The hospital maintained a small fund that was to be used by the Chaplain when he deemed it necessary. John would have his ride home in a cab and it would be paid for by our fund. It was fun rolling John through the waiting room and past the ones who had been bothered by him. I was prepared to help John get into the cab yet he was insistent that he could do it all himself. Once seated, he gave me a salute which I gladly returned in honor of our brotherhood. I gave the driver the money required and warmly hugged the man whom I considered a hero. I wished him well and again I welcomed him home.
Two months passed and one night while making my rounds in the ER, I saw the same nurse that was there the night John was brought in. This night was different and the case load was much lighter. She smiled as she saw me approach. She remembered me. I suppose she remembered because John’s case was a different situation from the normal emergency needs and it lasted for several hours.
“I haven’t seen you around here lately but I guess you heard,” she said.
“Heard what?” I asked with interest.
“That fellow, the one they brought in drunk that night and you talked with him for so long, well he died a couple of weeks ago,” she replied. “They brought him back in here but he was already gone,” she said.
I was shocked and surprised. Yes, I remembered John and the night we had become brothers. I had hoped, no I had prayed that John would find another way to deal with his pain and that he would leave the alcohol behind. I was immediately saddened by this news. I wondered if there was more I could or should have done.
“His name was John,” I said while looking intently into her eyes.
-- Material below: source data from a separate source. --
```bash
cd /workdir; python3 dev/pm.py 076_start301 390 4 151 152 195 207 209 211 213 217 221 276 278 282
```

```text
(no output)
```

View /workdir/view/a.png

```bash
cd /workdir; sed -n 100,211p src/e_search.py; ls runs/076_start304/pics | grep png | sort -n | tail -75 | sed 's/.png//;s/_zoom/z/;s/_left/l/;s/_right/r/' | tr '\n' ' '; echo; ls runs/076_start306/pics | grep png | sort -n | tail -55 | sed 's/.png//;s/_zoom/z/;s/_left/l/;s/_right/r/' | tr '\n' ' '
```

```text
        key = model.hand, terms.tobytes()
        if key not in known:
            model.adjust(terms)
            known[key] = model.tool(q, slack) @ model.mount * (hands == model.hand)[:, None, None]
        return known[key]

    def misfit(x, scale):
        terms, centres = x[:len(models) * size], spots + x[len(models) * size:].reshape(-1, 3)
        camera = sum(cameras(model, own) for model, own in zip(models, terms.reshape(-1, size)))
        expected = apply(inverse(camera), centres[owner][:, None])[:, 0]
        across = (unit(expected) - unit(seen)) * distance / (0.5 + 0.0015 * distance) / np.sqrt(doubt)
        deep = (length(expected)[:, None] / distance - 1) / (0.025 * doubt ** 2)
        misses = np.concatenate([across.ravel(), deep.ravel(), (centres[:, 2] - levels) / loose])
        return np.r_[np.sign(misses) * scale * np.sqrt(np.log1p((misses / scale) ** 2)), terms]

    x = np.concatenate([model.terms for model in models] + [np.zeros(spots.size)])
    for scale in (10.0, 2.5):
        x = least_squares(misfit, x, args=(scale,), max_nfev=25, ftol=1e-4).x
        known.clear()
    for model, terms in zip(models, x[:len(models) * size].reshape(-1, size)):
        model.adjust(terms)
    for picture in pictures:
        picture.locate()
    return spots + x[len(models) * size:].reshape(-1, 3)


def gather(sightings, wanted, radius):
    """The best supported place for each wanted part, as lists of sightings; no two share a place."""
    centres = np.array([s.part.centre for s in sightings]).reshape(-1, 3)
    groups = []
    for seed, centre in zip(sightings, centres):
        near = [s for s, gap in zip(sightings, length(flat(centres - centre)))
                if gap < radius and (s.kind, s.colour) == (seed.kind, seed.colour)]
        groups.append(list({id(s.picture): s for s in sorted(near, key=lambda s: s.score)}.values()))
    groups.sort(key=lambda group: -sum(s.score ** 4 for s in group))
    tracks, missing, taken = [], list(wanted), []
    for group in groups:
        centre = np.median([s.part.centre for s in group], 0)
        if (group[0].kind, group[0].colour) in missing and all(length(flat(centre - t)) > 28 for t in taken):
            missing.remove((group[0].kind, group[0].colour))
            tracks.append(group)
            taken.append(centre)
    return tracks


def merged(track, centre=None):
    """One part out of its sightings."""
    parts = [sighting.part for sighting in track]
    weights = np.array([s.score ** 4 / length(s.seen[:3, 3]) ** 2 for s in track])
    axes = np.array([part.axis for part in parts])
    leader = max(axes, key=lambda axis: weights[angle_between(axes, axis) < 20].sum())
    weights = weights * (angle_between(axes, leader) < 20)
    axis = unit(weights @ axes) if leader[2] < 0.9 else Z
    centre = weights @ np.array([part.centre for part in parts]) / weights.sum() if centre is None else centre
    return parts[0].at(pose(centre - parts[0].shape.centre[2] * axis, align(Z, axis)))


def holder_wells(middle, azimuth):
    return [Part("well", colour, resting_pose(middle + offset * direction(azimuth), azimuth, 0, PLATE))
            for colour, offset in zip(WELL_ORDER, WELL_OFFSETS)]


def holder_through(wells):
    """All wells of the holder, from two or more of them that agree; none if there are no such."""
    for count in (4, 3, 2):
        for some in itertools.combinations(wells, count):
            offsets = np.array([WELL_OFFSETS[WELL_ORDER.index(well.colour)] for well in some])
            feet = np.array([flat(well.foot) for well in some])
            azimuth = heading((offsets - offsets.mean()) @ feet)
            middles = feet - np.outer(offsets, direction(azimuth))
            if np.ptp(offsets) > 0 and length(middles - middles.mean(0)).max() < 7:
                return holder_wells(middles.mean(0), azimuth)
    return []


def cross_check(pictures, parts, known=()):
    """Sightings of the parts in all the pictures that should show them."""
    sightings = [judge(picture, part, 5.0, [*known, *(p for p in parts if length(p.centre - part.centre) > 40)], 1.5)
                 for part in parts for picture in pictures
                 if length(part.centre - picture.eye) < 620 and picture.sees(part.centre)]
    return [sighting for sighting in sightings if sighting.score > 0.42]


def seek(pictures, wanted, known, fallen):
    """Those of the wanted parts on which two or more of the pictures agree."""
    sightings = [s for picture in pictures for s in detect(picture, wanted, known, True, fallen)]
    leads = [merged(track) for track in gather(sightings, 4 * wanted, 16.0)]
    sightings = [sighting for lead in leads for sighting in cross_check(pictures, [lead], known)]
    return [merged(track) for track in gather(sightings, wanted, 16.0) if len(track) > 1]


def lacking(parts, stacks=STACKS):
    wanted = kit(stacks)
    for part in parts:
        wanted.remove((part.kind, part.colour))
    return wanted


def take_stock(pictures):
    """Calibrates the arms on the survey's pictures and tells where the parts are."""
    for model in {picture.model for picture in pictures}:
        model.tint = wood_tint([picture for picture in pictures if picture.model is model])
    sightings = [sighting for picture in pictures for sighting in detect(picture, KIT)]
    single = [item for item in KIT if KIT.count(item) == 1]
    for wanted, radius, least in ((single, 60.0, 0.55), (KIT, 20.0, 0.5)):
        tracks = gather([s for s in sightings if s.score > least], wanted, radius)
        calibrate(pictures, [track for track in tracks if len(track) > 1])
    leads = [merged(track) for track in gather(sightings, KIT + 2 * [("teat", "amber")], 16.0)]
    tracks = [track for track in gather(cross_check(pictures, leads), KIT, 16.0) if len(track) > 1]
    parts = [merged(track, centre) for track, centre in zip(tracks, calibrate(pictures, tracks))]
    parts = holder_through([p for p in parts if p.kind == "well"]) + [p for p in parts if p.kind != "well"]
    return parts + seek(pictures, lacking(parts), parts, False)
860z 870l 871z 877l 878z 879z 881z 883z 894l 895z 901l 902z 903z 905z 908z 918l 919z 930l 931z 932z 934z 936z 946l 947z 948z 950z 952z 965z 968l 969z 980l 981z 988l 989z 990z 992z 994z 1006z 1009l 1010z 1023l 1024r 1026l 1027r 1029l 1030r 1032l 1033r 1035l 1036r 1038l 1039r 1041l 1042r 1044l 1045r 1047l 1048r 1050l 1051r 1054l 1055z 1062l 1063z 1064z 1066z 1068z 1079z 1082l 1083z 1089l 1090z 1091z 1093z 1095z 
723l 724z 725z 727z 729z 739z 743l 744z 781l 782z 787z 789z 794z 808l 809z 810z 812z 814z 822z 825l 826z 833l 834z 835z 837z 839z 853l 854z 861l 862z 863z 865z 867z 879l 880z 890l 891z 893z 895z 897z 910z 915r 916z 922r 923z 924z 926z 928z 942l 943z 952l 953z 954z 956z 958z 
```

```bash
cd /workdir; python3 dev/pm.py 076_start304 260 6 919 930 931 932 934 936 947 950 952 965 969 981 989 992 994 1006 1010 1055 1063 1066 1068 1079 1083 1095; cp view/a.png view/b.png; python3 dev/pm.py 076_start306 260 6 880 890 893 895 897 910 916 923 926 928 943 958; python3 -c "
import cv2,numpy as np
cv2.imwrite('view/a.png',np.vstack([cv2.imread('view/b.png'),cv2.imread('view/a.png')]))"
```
You probably didn’t know it, but he was a hero with all kinds of medals, including the Purple Heart, awarded for service in Vietnam. I will miss him,” I said softly as I turned away.
I didn’t cry then but later when I was alone, I let loose with tears equal to the tears I had shed for the many friends that did not come back. I prayed that God would be generous to this soldier who had endured so much and at such a cost. I prayed that God would forgive me for my failure to see a hero who needed peace.